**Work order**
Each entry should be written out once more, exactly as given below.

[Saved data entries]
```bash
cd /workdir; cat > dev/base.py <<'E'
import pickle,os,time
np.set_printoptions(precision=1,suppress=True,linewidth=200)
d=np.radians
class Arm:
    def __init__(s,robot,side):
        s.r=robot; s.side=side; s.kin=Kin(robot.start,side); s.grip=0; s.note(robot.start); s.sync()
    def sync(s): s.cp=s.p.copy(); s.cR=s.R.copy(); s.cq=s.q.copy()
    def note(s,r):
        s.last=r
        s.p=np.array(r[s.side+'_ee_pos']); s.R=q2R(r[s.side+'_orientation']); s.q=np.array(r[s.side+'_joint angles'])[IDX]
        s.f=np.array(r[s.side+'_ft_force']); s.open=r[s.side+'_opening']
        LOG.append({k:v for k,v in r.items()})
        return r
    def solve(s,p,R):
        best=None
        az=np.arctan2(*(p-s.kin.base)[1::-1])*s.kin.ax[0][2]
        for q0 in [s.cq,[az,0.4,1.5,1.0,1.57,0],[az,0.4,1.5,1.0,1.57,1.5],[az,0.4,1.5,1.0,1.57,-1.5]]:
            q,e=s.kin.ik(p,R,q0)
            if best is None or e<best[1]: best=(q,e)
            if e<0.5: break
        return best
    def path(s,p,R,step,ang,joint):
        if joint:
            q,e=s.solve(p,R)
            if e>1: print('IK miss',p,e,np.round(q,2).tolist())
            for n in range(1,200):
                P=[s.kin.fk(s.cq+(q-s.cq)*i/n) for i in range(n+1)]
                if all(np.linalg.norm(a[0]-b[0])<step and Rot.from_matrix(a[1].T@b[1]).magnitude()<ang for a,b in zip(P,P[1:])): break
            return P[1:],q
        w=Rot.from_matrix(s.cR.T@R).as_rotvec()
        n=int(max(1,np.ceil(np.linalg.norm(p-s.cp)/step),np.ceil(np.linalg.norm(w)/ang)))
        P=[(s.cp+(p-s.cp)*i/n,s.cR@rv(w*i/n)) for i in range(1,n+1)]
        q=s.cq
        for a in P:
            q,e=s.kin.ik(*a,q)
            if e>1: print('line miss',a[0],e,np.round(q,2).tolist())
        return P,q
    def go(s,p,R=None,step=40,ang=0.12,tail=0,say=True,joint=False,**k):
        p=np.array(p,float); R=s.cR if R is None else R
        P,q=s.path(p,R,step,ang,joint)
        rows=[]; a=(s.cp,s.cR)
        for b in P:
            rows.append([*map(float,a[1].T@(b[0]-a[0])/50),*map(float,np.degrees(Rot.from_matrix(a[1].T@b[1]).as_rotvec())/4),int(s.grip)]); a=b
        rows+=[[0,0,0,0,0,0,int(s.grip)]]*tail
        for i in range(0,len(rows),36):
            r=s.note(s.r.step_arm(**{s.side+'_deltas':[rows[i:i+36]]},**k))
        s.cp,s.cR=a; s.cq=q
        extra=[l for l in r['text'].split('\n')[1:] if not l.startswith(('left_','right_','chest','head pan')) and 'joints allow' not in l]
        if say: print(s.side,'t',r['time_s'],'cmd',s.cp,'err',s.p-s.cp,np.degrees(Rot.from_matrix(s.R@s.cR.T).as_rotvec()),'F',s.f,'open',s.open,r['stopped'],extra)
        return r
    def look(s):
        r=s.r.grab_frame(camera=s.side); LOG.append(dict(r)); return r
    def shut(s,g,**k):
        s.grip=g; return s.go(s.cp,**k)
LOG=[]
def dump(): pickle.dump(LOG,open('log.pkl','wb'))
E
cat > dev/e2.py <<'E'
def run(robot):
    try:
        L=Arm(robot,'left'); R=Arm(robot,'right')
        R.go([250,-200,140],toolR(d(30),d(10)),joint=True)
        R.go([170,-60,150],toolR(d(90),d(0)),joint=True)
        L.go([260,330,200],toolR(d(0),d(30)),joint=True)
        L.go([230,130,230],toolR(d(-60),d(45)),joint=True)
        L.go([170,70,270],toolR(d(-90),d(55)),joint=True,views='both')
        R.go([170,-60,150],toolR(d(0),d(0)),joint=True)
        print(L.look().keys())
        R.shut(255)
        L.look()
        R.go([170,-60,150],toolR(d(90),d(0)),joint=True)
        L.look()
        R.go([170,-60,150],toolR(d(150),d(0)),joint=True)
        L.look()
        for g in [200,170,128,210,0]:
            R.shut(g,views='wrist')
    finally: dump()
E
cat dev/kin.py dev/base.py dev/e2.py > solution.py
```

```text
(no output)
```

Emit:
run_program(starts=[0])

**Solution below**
```bash
cd /workdir; cat > dev/base.py <<'E'
import pickle,os,time
np.set_printoptions(precision=1,suppress=True,linewidth=200)
d=np.radians
class Arm:
    def __init__(s,robot,side):
        s.r=robot; s.side=side; s.kin=Kin(robot.start,side); s.grip=0; s.note(robot.start); s.sync()
    def sync(s): s.cp=s.p.copy(); s.cR=s.R.copy(); s.cq=s.q.copy()
    def note(s,r):
        s.last=r
        s.p=np.array(r[s.side+'_ee_pos']); s.R=q2R(r[s.side+'_orientation']); s.q=np.array(r[s.side+'_joint angles'])[IDX]
        s.f=np.array(r[s.side+'_ft_force']); s.open=r[s.side+'_opening']
        LOG.append({k:v for k,v in r.items()})
        return r
    def solve(s,p,R):
        best=None
        az=np.arctan2(*(p-s.kin.base)[1::-1])*s.kin.ax[0][2]
        for q0 in [s.cq,[az,0.4,1.5,1.0,1.57,0],[az,0.4,1.5,1.0,1.57,1.5],[az,0.4,1.5,1.0,1.57,-1.5]]:
            q,e=s.kin.ik(p,R,q0)
            if best is None or e<best[1]: best=(q,e)
            if e<0.5: break
        return best
    def path(s,p,R,step,ang,joint):
        if joint:
            q,e=s.solve(p,R)
            if e>1: print('IK miss',p,e,np.round(q,2).tolist())
            for n in range(1,200):
                P=[s.kin.fk(s.cq+(q-s.cq)*i/n) for i in range(n+1)]
                if all(np.linalg.norm(a[0]-b[0])<step and Rot.from_matrix(a[1].T@b[1]).magnitude()<ang for a,b in zip(P,P[1:])): break
            return P[1:],q
        w=Rot.from_matrix(s.cR.T@R).as_rotvec()
        n=int(max(1,np.ceil(np.linalg.norm(p-s.cp)/step),np.ceil(np.linalg.norm(w)/ang)))
        P=[(s.cp+(p-s.cp)*i/n,s.cR@rv(w*i/n)) for i in range(1,n+1)]
        q=s.cq
        for a in P:
            q,e=s.kin.ik(*a,q)
            if e>1: print('line miss',a[0],e,np.round(q,2).tolist())
        return P,q
    def go(s,p,R=None,step=40,ang=0.12,tail=0,say=True,joint=False,**k):
        p=np.array(p,float); R=s.cR if R is None else R
        P,q=s.path(p,R,step,ang,joint)
        rows=[]; a=(s.cp,s.cR)
        for b in P:
            rows.append([*map(float,a[1].T@(b[0]-a[0])/50),*map(float,np.degrees(Rot.from_matrix(a[1].T@b[1]).as_rotvec())/4),int(s.grip)]); a=b
        rows+=[[0,0,0,0,0,0,int(s.grip)]]*tail
        for i in range(0,len(rows),36):
            r=s.note(s.r.step_arm(**{s.side+'_deltas':[rows[i:i+36]]},**k))
        s.cp,s.cR=a; s.cq=q
        extra=[l for l in r['text'].split('\n')[1:] if not l.startswith(('left_','right_','chest','head pan')) and 'joints allow' not in l]
        if say: print(s.side,'t',r['time_s'],'cmd',s.cp,'err',s.p-s.cp,np.degrees(Rot.from_matrix(s.R@s.cR.T).as_rotvec()),'F',s.f,'open',s.open,r['stopped'],extra)
        return r
    def look(s):
        r=s.r.grab_frame(camera=s.side); LOG.append(dict(r)); return r
    def shut(s,g,**k):
        s.grip=g; return s.go(s.cp,**k)
LOG=[]
def dump(): pickle.dump(LOG,open('log.pkl','wb'))
E
cat > dev/e2.py <<'E'
def run(robot):
    try:
        L=Arm(robot,'left'); R=Arm(robot,'right')
        R.go([250,-200,140],toolR(d(30),d(10)),joint=True)
        R.go([170,-60,150],toolR(d(90),d(0)),joint=True)
        L.go([260,330,200],toolR(d(0),d(30)),joint=True)
        L.go([230,130,230],toolR(d(-60),d(45)),joint=True)
        L.go([170,70,270],toolR(d(-90),d(55)),joint=True,views='both')
        R.go([170,-60,150],toolR(d(0),d(0)),joint=True)
        print(L.look().keys())
        R.shut(255)
        L.look()
        R.go([170,-60,150],toolR(d(90),d(0)),joint=True)
        L.look()
        R.go([170,-60,150],toolR(d(150),d(0)),joint=True)
        L.look()
        for g in [200,170,128,210,0]:
            R.shut(g,views='wrist')
    finally: dump()
E
cat dev/kin.py dev/base.py dev/e2.py > solution.py
```

```text
(no output)
```

Emit:
run_program(starts=[0])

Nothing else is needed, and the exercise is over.